Here’s a question: Is it stranger that the Supreme Court of Virginia decides some cases by unpublished order, or that it publishes any opinions at all?
A colleague and I were recently trying to track down a recent unpublished order from the SCV the other day. We weren’t having much luck–we couldn’t find it on Virginia Lawyer’s Weekly, the SCOVA blog, or Steve Emmert’s website.
That sparked a discussion about the utility of issuing unpublished orders in the first place. I tend to believe that, if a case is worthy of SCV review, then it is worthy of a published opinion that counts as precedent–particularly when the Court needs more than a page to explain its reasoning, or when it decides a case over a dissent.
But I’ve never been a judge, and I haven’t spent much time thinking about the issue, so I could be persuaded otherwise.
What struck me the other day was, why publish opinions in hard copy at all?
It’s incredibly weird that we still go through the ritual of publishing opinions in case reporters, as if people still used books to find cases. Relatively few people have access to the Virginia Reports. Practically everybody has access to the internet, and professionals these days use LEXIS, Westlaw and (increasingly) google scholar.
To wit: look at the chump in this picture. He’s reading law books, and taking notes with a pen in a spiral bound notebook. Who does that?
Nobody, that’s who.
Wouldn’t it be cheaper and easier to finalize opinions and then post them on the Web, with some sort of generic citation? For old times sake, we could keep with volume numbers in the citation, or we could just do something like “2012 Va. 1.”
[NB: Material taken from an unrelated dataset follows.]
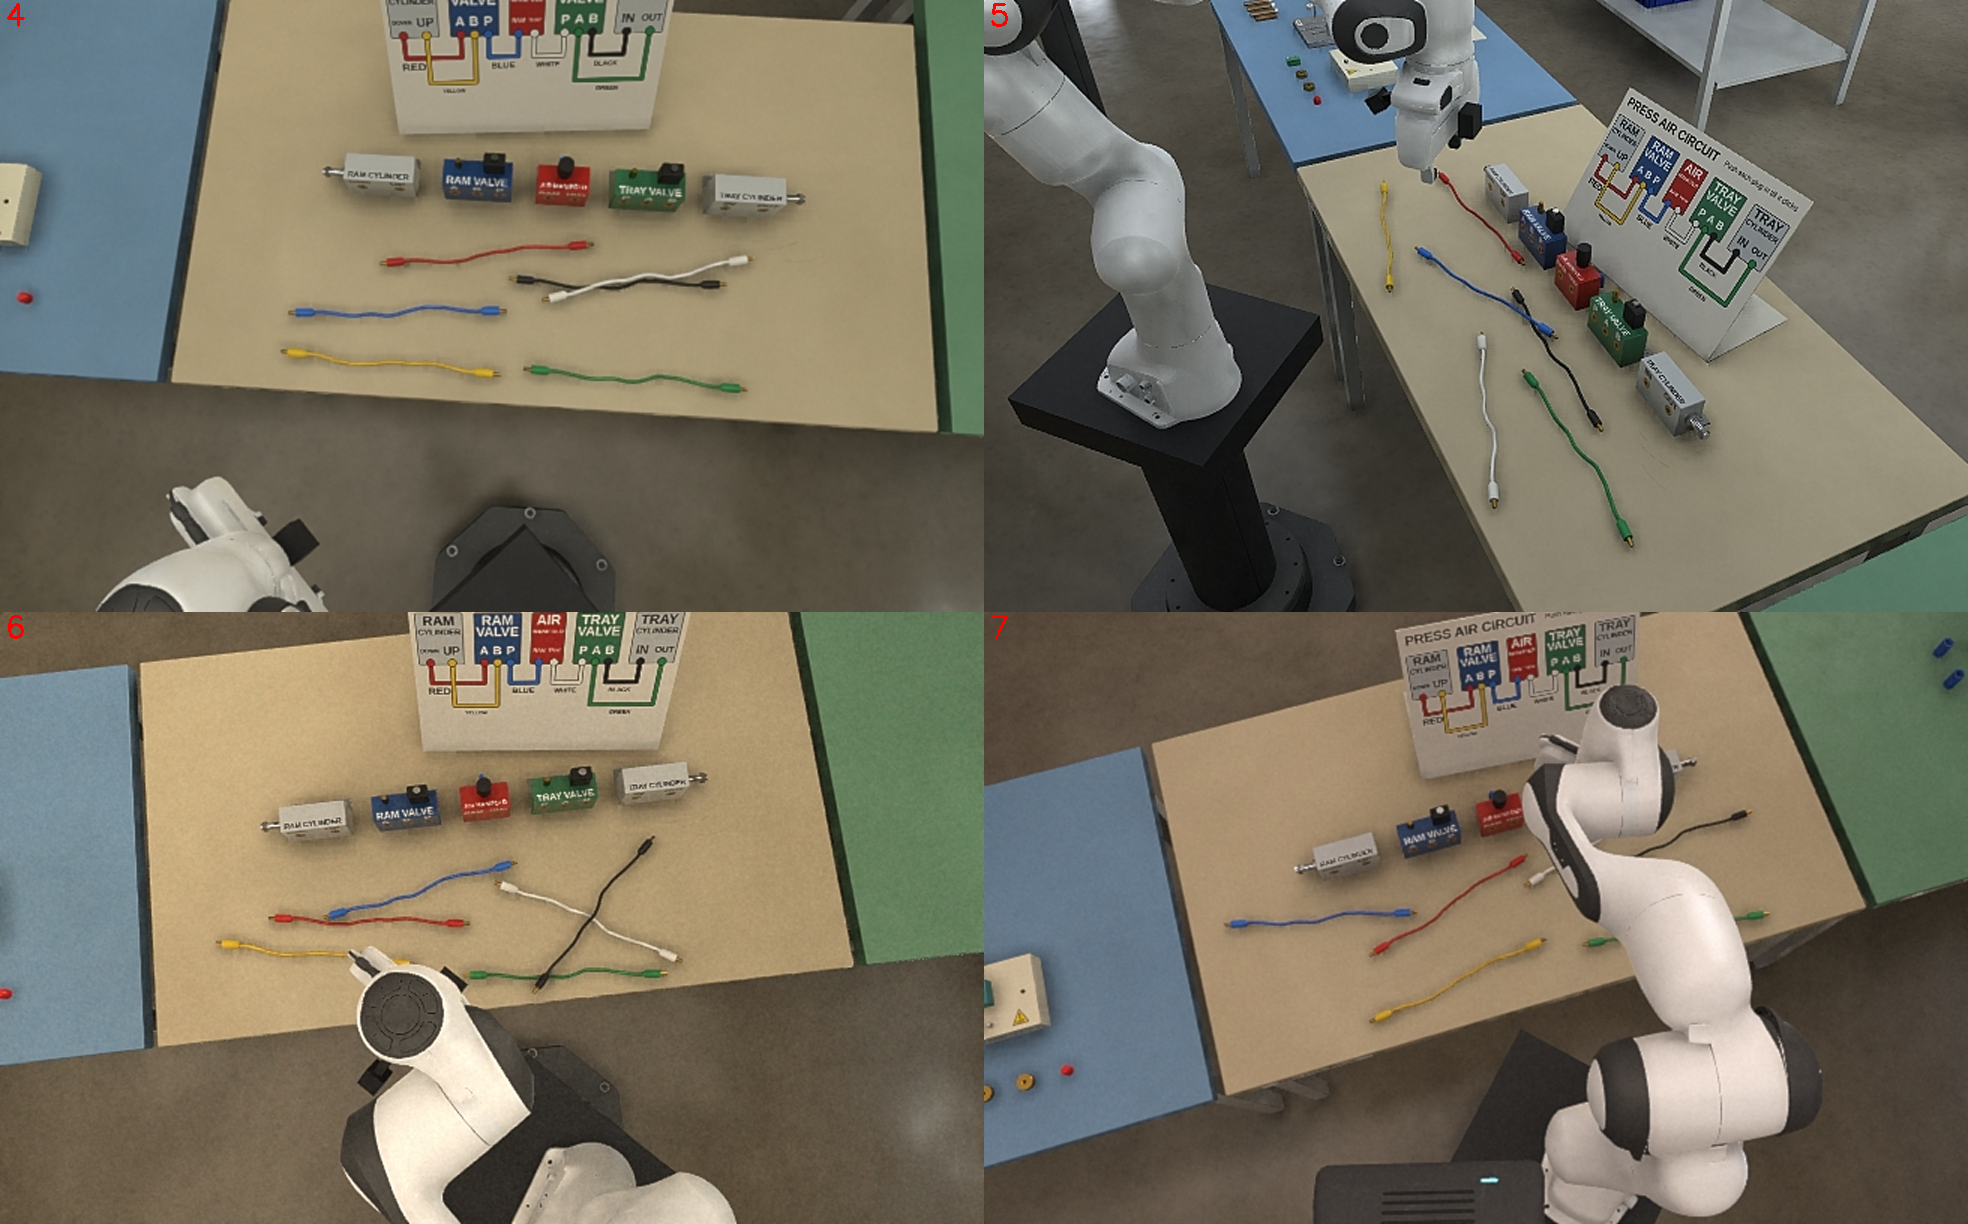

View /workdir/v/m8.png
Peter Martin recently wrote a thought-provoking piece on Arkansas’ efforts to do just that. Peter W. Martin, Abandoning Law Reports for Official Digital Case Law, 12 J. App. Prac. & Process 25 (2011).
And when I say “thought-provoking,” I mean that literally; it was Martin’s hard work that got me thinking about these issues in the first place, and I don’t make any claim to remotely original thought in this post–Arkansas has already put this into effect, for God’s sake.
At any rate, Martin’s article is thorough and well worth your time.
Right now, the SCV puts slip opinions up on the web. That is extraordinarily helpful and–from what I can tell–greatly appreciated by the bar. Imagine how easy it would be if the official “published” opinion followed shortly thereafter, on the web and freely available to all, in one central and easily searchable place?